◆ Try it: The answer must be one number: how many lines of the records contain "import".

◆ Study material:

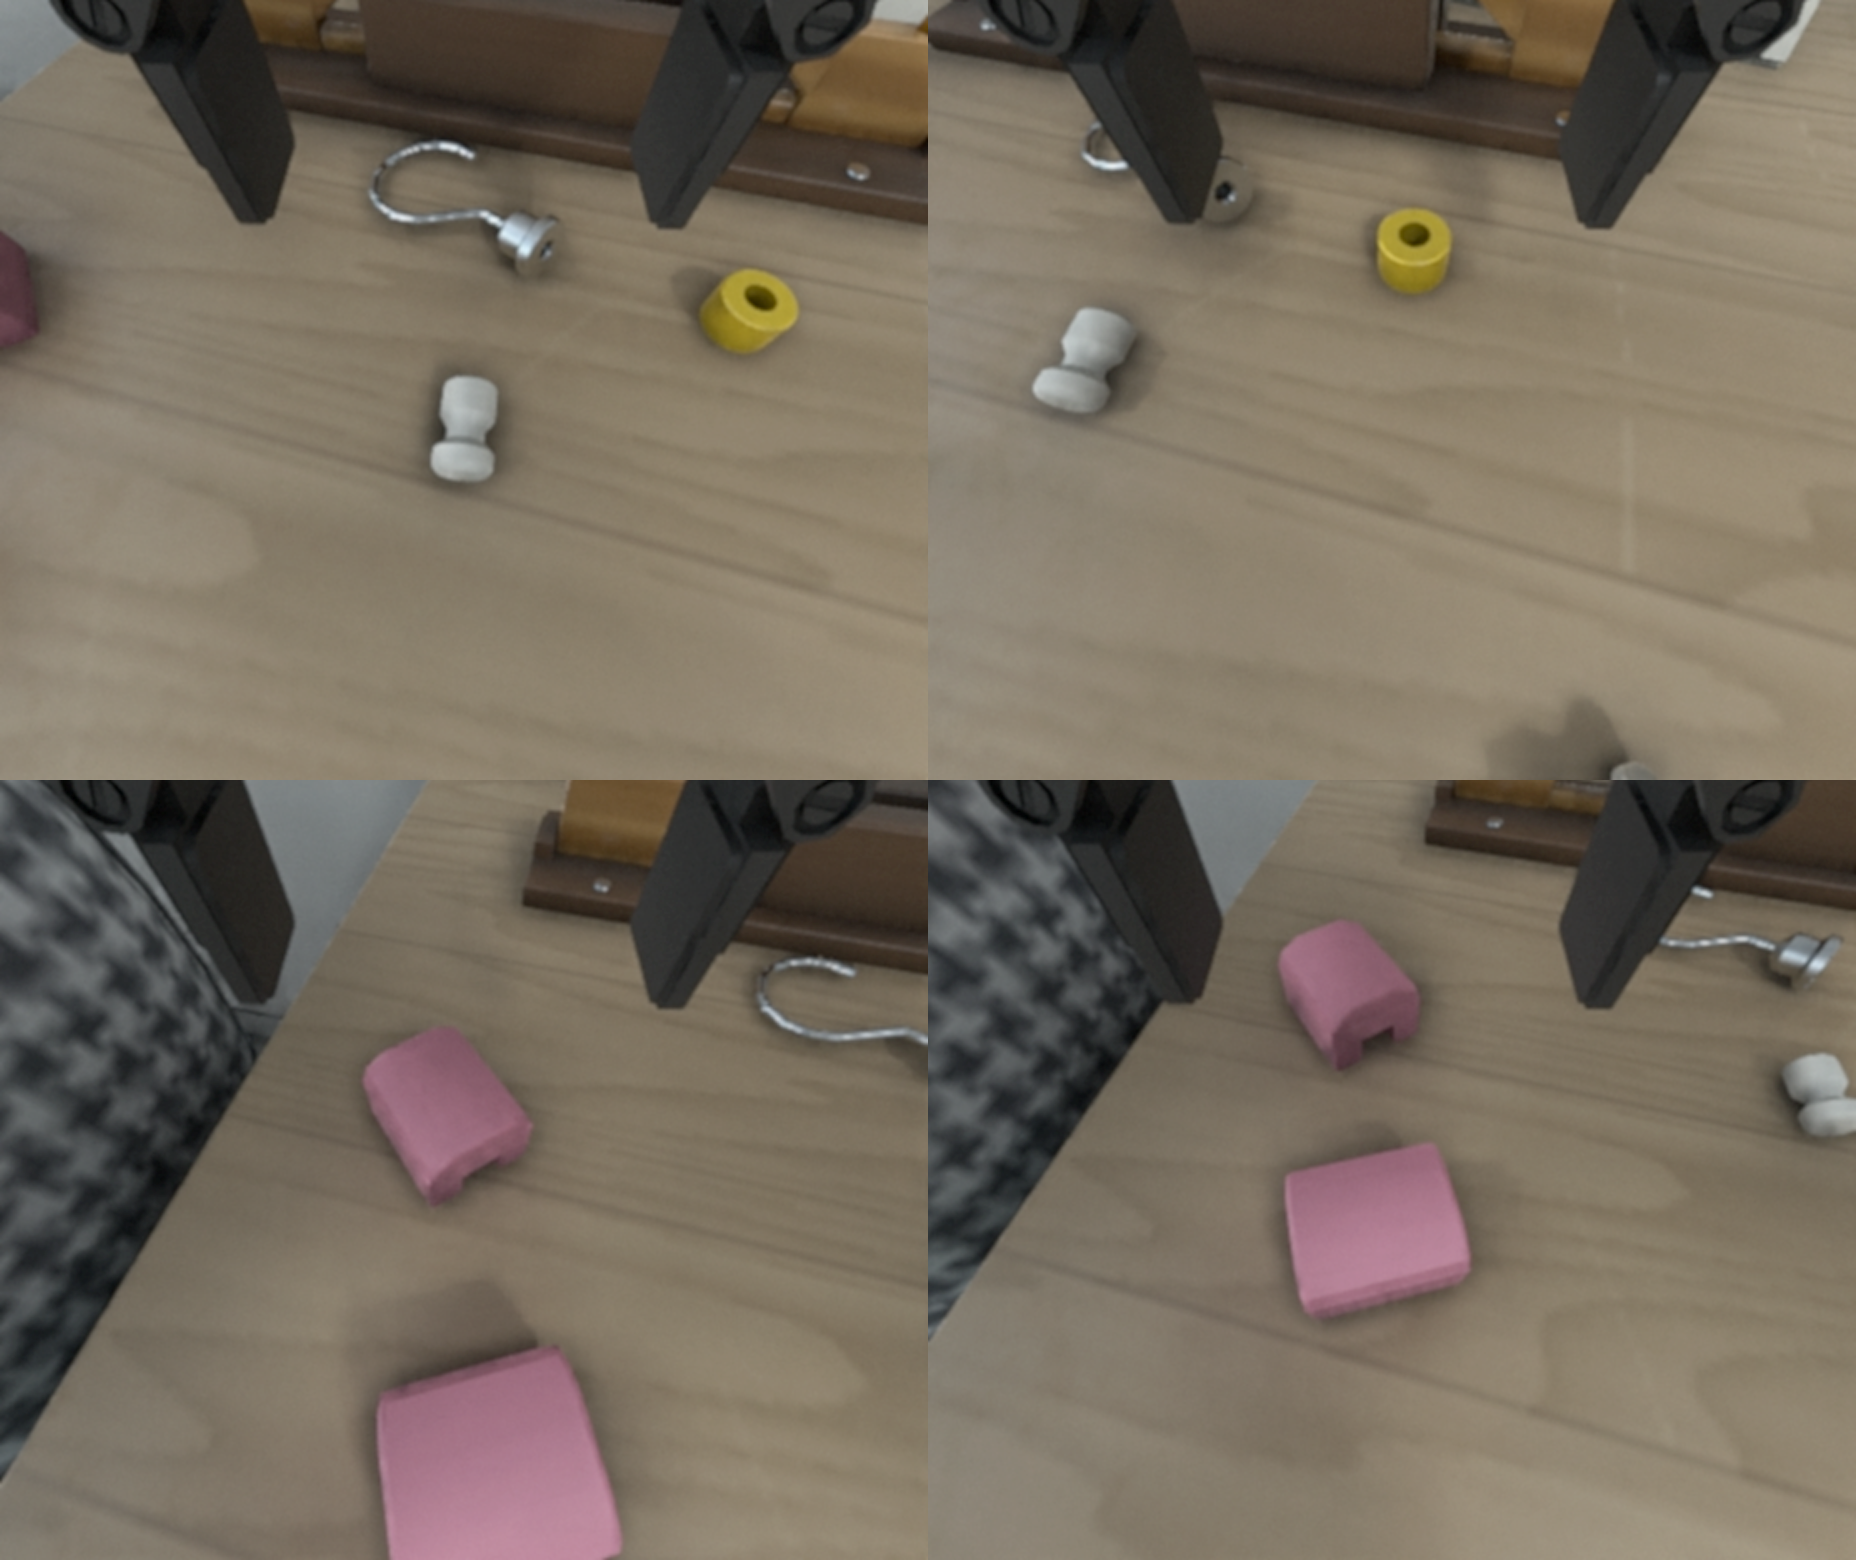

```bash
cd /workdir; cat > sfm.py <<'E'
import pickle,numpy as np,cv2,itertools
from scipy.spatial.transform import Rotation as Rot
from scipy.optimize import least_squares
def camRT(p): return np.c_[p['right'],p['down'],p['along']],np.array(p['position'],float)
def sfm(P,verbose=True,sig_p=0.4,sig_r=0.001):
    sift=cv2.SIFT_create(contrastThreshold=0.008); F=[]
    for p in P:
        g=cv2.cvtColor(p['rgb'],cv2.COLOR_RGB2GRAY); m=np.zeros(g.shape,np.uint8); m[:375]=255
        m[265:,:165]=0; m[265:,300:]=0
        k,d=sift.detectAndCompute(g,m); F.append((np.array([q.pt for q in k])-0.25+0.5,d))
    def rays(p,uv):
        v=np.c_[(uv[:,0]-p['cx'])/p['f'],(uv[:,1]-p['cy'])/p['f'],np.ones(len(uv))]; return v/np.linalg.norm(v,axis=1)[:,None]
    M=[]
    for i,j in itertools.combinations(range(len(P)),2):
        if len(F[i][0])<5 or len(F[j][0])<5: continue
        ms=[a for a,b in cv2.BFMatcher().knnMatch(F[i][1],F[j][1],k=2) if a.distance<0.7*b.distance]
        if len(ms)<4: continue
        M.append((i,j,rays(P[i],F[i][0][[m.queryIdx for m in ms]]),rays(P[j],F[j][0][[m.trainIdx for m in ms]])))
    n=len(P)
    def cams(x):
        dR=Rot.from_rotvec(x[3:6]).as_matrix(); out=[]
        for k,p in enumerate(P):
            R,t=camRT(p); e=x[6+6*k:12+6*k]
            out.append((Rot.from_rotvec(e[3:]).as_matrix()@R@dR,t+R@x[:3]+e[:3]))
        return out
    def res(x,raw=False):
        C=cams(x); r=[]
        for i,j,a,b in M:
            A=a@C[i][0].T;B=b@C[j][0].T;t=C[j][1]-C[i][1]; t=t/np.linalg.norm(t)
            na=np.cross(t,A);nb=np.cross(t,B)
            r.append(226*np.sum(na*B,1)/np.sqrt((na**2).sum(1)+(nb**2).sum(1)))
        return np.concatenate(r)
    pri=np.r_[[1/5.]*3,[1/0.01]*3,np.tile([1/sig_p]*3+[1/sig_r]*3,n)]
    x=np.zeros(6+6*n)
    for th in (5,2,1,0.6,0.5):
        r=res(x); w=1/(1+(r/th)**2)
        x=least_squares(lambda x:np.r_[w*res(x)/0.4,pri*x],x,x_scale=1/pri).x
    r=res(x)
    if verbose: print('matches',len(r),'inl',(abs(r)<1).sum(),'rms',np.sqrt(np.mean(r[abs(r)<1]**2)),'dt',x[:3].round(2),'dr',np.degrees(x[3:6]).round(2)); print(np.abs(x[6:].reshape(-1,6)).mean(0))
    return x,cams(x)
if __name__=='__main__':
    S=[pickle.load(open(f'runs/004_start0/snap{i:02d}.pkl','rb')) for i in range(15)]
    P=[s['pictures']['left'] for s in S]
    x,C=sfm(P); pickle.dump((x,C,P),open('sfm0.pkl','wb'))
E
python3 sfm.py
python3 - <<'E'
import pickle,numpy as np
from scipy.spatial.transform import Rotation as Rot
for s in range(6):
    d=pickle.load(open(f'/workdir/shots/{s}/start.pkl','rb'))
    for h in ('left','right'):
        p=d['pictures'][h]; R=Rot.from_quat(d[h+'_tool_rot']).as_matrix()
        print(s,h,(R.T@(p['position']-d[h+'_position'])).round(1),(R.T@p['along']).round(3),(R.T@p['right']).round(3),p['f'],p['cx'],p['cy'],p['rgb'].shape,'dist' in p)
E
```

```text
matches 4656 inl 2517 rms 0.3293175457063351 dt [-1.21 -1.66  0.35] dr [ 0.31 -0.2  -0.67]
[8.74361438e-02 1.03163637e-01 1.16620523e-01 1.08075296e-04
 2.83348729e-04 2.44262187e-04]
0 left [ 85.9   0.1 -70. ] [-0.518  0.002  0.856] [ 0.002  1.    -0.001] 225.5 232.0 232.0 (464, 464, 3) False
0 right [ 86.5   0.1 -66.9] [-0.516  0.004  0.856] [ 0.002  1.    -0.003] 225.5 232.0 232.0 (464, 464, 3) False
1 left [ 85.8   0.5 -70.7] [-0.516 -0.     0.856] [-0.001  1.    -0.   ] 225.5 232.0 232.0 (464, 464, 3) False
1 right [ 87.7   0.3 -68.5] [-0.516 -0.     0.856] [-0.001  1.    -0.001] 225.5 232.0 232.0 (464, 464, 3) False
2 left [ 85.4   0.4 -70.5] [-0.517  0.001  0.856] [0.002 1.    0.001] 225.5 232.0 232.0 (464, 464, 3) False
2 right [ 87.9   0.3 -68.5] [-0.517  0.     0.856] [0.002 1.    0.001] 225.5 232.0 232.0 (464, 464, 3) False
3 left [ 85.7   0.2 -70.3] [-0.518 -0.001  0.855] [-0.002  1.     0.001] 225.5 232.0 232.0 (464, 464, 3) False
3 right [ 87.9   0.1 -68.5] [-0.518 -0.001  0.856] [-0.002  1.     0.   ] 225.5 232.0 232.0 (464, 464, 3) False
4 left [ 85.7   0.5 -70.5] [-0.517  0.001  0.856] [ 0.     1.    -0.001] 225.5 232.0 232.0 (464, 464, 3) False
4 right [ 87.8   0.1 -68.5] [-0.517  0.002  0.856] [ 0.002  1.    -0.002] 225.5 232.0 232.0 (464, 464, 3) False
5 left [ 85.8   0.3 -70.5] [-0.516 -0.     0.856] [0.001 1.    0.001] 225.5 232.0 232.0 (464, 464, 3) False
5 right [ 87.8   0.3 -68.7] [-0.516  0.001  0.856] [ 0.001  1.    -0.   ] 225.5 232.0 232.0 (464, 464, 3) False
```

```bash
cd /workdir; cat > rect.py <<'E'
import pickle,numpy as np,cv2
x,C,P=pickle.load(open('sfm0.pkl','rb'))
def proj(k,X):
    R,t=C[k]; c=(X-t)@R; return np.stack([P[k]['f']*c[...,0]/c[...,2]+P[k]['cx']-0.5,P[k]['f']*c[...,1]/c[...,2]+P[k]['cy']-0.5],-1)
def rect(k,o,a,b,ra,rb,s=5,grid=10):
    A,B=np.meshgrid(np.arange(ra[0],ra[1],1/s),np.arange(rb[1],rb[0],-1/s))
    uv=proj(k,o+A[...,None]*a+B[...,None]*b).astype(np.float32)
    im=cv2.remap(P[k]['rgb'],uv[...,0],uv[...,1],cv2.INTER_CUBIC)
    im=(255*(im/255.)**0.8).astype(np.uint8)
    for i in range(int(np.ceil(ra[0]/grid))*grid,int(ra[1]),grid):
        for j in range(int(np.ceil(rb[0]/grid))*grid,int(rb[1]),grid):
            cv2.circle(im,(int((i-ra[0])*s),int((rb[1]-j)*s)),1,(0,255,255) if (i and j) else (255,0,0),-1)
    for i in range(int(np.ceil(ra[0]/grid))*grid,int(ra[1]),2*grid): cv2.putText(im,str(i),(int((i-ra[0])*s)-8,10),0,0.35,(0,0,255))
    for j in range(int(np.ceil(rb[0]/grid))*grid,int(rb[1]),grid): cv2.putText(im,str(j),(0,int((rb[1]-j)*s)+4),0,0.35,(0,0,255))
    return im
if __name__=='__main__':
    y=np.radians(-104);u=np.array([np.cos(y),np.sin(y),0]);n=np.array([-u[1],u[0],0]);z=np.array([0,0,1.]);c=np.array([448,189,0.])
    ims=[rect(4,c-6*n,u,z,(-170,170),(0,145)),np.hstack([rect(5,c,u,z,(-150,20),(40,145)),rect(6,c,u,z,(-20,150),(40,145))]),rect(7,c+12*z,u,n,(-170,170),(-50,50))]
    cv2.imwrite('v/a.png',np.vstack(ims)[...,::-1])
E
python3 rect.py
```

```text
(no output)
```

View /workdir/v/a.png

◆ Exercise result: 6